The integral of arctg(u)*d(u^2)=arctg(u)*u^2-the integral of u^2*d(arctg(u)). That's what integration by parts means, yes? What d(arctg(u))? Differentiate arctg(u).

8. Jan 14, 2009

### Dell

ive read up a bit on this and found an equation

$$\int$$udv=u*v-$$\int$$vdu

is this what you mean??

so in my case
arctgU is my u function
and u^2 is my v function
where u is the root of x

so

$$\int$$(arctg(u))d(u2)=(arctg(u))*u2-$$\int$$u2d(arctg(u))

now d(arctg(u))=$$\frac{1}{1+u^2}$$*d(u^2)

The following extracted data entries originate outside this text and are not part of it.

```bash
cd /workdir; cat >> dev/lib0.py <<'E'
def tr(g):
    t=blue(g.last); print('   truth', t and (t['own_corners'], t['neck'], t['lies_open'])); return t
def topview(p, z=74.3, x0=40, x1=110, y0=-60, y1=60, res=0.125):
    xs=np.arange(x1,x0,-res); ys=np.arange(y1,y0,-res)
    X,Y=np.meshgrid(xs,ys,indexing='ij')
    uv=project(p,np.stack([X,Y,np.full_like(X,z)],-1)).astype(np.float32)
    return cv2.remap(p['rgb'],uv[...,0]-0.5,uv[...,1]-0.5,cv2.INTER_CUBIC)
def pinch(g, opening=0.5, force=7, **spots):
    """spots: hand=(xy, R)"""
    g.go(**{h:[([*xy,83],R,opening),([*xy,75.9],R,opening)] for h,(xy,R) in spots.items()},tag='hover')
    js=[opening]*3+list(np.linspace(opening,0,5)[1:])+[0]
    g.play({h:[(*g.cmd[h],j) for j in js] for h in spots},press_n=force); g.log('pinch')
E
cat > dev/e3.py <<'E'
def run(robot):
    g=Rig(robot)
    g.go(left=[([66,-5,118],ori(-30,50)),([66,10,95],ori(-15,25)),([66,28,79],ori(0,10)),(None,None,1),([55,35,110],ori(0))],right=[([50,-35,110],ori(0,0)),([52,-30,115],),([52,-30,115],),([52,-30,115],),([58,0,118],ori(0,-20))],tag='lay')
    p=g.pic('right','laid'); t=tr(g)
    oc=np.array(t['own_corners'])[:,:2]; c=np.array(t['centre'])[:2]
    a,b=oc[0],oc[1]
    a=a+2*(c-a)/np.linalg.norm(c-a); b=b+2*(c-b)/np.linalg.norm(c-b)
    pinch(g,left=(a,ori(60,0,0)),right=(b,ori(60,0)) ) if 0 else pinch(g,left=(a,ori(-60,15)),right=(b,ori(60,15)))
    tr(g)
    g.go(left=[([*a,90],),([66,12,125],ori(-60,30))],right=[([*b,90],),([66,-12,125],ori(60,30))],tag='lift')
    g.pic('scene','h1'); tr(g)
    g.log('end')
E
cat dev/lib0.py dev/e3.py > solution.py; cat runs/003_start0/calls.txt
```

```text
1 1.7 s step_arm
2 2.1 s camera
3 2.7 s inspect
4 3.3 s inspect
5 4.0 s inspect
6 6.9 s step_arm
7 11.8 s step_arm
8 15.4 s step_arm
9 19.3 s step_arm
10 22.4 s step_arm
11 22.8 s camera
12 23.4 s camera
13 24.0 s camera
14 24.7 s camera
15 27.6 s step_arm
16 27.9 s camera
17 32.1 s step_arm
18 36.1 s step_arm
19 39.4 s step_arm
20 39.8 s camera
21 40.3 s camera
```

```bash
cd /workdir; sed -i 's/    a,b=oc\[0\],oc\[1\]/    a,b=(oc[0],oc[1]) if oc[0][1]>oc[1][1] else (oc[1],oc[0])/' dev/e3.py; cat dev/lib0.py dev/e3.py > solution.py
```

so $$\int$$u2d(arctg(u))=$$\int$$U2/(1+u2)d(u2)

correct up till here??

=$$\int$$1-$$\frac{1}{1+u^2}$$du2====u2-ln|1+u^2|

which is x-ln|a+x|

9. Jan 14, 2009

### Dick

You are getting there. But d(arctg(u))=du/(1+u^2) (NOT d(u^2)). So the integral you are left with is u^2*du/(1+u^2). You'll find there aren't any logs in the problem.

10. Jan 14, 2009

### Dell

how did you come to d(arctg(u))=du/(1+u^2)
is (in general) d(t) not equal to the differential of t multiplied by dx???

in this case d(arctg(u))= differential of (arctg(u)) * d(u^2)

how do i know which d() to multiply by?

11. Jan 14, 2009

### Dick

Exactly as you said. d(f(x))=f'(x)*dx. d(arctg(x))=(d/dx arctg(x))*dx. d/dx(arctg(x))=1/(1+x^2). So d(arctg(x))=dx/(1+x^2). I don't know where you are getting the d(u^2) stuff.

12. Jan 15, 2009

### Dell

i see my problem, what is the differential of arctg(x^0.5) is it not the 1/(1+x^0.5) multiplied by 1/2(x^0.5) ??

13. Jan 15, 2009

### Gib Z

Well, it appears you are using the chain rule, which is good, but you are forgetting to square something. Look at what the derivative of arctan x is again.

14. Jan 15, 2009

### Dick

No! The differential of arctg(sqrt(x)) is 1/(1+sqrt(x)^2) times 1//(2*sqrt(x)). Like Gib said, you forgot the square in the derivative of arctg. That's EXACTLY the same thing as saying the differential of arctg(u) is 1/(1+u^2) times du where u=sqrt(x). Look at it!